How does the supervisory board evaluate the management board? 10 criteria that management boards often overlook (but which determine trust and autonomy)
Most members of the management board focus on results: revenue, EBITDA, margin, market share, costs, investments. This is natural — after all, the management board is accountable for results.
The problem is that the supervisory board evaluates the management board more broadly than just by financial results. This is especially true in times of high uncertainty, when the result itself may be a consequence of the market rather than the quality of management.
The supervisory board — consciously or not — also evaluates the management board in terms of decision-making processes, risk management, consistency, and quality of communication.
And here is the key issue:
the management board may have good results but lose the trust of the board.
Or it may have a weaker period, but build enormous trust because the board sees maturity.
Below are 10 criteria that, in practice, determine whether the supervisory board trusts the management board and gives it autonomy — or begins to exercise ever greater control.
1. Management board cohesion
The most important and most "clear" for the board.
If the board sees that the management board:
speaks with one voice,
agrees on a position,
does not bring conflicts to the council,
it automatically assesses the management board as stable and mature.
If, on the other hand, the board sees:
divergent figures,
different narratives,
personal tensions,
it concludes that the company does not have a coherent decision-making center and begins to increase control.

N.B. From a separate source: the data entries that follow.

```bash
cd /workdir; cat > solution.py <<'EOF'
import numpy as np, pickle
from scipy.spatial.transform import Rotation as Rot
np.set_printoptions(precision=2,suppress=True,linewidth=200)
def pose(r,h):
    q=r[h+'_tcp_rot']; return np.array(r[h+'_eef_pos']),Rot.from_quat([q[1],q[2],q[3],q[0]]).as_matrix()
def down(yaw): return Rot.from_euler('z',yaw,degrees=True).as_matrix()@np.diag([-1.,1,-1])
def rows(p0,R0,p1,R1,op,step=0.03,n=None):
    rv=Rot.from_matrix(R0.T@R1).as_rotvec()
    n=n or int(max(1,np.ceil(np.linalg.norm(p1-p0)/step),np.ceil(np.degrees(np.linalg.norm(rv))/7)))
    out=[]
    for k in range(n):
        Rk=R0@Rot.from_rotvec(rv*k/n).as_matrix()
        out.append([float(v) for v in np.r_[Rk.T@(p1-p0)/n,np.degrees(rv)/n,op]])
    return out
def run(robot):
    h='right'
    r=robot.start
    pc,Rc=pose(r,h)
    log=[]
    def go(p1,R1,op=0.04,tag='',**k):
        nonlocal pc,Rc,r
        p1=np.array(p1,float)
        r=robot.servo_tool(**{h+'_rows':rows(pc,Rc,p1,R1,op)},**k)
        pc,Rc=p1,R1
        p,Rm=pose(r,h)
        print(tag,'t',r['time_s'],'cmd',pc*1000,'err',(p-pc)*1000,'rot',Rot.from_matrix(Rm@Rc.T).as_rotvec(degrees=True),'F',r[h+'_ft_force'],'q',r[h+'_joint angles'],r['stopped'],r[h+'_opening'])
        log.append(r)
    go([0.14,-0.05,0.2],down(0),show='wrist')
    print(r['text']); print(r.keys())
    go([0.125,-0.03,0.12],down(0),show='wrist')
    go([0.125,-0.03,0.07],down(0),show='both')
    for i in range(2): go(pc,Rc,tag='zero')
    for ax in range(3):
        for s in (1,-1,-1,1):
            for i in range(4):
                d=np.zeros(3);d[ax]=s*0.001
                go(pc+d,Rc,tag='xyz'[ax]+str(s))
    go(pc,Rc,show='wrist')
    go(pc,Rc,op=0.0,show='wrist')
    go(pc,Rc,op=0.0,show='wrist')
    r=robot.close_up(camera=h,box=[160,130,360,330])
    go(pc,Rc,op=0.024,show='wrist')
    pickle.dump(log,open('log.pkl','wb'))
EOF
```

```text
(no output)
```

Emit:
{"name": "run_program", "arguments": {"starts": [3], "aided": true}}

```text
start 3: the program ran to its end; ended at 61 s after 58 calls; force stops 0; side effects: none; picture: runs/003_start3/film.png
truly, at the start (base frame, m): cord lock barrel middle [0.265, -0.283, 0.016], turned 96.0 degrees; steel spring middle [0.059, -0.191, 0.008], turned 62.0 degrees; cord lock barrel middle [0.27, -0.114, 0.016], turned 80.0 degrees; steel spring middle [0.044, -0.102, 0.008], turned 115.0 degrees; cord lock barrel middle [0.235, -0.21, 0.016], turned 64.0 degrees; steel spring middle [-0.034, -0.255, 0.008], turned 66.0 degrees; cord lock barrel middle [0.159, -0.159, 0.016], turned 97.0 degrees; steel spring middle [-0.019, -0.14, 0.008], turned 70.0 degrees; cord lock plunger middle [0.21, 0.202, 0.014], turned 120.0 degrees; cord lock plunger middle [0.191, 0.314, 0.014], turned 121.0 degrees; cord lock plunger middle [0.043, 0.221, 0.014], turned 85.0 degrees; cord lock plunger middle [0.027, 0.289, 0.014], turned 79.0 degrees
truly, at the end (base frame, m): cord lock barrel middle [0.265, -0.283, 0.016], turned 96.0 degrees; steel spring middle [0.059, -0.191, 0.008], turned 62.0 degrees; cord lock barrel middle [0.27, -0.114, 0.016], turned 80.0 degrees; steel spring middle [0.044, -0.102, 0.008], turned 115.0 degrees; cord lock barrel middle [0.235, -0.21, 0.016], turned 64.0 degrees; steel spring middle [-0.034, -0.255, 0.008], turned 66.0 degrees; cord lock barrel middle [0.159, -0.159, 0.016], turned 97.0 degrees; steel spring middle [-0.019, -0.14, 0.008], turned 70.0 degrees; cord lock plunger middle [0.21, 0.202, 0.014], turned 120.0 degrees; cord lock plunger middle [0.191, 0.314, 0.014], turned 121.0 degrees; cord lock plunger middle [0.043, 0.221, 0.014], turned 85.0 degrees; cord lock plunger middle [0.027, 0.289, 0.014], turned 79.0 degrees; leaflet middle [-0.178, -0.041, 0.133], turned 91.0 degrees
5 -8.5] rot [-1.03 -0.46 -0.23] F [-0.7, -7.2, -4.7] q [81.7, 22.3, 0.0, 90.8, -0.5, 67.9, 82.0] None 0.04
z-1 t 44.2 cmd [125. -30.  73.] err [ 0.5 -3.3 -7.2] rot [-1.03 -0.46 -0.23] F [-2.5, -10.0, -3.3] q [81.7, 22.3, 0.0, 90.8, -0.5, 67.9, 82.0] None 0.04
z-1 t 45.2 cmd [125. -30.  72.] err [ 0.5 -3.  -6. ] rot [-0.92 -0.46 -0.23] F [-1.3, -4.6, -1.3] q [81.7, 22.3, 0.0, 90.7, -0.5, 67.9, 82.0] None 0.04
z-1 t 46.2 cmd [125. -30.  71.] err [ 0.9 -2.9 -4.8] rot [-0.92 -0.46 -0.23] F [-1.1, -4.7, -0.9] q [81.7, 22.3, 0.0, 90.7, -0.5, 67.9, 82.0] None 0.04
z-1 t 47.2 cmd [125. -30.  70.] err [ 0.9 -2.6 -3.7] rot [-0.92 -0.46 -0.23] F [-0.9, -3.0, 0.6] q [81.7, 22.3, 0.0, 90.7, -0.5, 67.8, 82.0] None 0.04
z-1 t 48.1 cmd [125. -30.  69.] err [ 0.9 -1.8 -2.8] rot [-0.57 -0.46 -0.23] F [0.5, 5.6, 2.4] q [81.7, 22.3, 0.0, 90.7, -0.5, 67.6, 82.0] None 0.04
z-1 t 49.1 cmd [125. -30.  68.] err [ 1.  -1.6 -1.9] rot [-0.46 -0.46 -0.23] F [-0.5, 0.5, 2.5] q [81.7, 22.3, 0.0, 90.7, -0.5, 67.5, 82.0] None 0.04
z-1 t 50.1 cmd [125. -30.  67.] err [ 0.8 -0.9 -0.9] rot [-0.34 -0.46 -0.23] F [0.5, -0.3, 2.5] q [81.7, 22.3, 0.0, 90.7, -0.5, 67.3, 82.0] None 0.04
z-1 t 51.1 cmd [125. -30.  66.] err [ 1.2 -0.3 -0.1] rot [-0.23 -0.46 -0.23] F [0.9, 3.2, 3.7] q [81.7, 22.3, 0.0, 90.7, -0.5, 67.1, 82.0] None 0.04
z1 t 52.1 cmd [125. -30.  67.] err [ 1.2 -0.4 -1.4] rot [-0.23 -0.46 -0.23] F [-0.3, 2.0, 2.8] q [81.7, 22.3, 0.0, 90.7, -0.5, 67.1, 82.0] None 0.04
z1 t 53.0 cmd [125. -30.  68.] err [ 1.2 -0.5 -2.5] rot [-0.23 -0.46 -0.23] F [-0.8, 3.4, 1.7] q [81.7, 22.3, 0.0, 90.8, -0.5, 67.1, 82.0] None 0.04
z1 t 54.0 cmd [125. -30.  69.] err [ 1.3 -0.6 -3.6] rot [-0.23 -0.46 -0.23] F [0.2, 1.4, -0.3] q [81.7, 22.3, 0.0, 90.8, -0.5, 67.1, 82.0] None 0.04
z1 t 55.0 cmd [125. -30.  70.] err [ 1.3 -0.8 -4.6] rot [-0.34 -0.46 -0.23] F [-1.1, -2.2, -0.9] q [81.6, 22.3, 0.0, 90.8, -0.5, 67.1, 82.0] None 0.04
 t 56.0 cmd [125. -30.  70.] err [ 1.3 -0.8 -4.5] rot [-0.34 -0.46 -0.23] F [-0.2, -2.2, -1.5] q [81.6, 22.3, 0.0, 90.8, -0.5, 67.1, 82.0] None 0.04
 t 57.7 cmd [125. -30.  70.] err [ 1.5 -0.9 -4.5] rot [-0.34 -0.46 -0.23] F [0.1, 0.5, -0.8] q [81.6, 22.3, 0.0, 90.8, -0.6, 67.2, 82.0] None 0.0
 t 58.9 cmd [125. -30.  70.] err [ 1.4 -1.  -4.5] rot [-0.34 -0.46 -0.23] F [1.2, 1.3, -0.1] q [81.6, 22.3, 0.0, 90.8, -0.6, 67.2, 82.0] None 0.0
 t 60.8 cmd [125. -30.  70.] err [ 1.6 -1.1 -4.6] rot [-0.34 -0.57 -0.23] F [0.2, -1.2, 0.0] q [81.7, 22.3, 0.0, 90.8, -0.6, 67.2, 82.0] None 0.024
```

2. Quality of the decision-making process
The board does not only assess "whether the decision was correct," but whether it was made professionally.
The board asks itself the following questions:
whether the management had the data,
did it consider alternatives,
whether it was aware of the risks,
whether it had a plan B,
was the decision logical?
From the board's perspective, a good decision is not an "ideal outcome."
It is a decision made through a mature process, even if the world has changed since then.
3. Transparency (not PR)
The supervisory board quickly distinguishes between transparency and PR.
Warning signs:
the management board only presents successes,
problems are glossed over,
risks are downplayed,
the narrative "everything is under control" emerges.
Paradoxically, trust grows when management is able to say:
"there is a risk here, and this is how we are controlling it."
The board trusts management teams that tell the truth early enough.
4. Risk management skills
The board is cautious by nature. Management is action-oriented by nature.
This is where conflict arises — but well-managed conflict works to the company's advantage.
The board highly values management when it sees:
scenarios (base/pessimistic/optimistic),
risk limits,
cut-off mechanisms (project termination),
risk control and reviews.
5. Track record
The board remembers.
If the management board:
delivers regularly,
communicates realistically,
did not create unrealistic expectations,
the board gives it increasing autonomy.
If, on the other hand, the management:
makes promises and fails to deliver,
"inflates" forecasts,
postpones deadlines,
changes the narrative,
the board goes into "this needs to be controlled" mode.
6. Quality of materials for the council
This may sound trivial, but it is crucial.
The board also evaluates the management based on whether the materials:
are logical,
contain risks and figures,
are not marketing-oriented,
are not chaotic,
have a clear recommendation and decision proposal.
Poor materials = a sign of lack of control.
Good materials = a sign of professionalism.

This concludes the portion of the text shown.